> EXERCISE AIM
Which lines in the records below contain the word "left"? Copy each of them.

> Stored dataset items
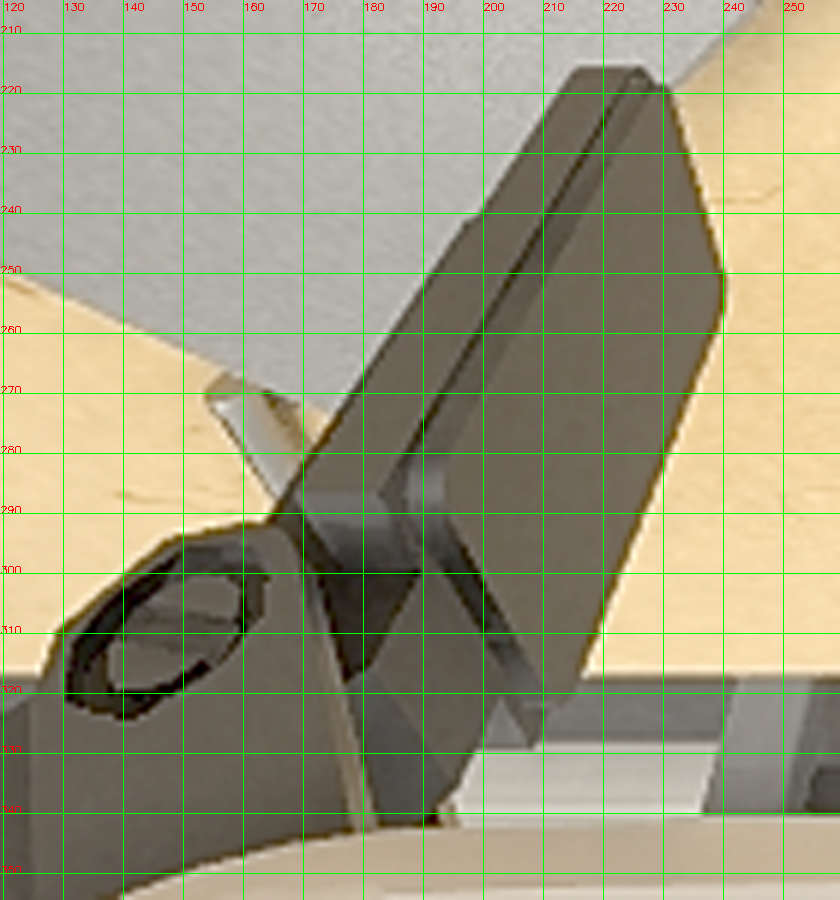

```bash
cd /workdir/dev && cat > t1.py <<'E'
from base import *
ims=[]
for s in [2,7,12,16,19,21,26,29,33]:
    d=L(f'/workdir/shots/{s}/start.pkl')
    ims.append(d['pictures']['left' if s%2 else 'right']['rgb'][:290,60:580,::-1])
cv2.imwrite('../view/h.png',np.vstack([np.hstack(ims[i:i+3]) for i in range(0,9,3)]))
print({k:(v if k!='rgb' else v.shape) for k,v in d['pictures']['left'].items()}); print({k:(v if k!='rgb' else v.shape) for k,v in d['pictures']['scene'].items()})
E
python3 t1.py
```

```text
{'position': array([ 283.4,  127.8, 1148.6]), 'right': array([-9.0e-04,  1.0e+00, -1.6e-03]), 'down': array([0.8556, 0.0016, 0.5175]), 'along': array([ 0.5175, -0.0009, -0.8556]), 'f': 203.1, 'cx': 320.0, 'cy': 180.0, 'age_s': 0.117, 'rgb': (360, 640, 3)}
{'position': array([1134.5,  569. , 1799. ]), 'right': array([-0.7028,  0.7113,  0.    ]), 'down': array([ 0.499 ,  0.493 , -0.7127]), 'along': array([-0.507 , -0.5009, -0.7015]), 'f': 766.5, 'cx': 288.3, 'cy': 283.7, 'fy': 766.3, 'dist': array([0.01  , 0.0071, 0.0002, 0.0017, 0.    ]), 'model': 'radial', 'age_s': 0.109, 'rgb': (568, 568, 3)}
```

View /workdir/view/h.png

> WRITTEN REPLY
    ims.append(d['pictures']['left' if s%2 else 'right']['rgb'][:290,60:580,::-1])
print({k:(v if k!='rgb' else v.shape) for k,v in d['pictures']['left'].items()}); print({k:(v if k!='rgb' else v.shape) for k,v in d['pictures']['scene'].items()})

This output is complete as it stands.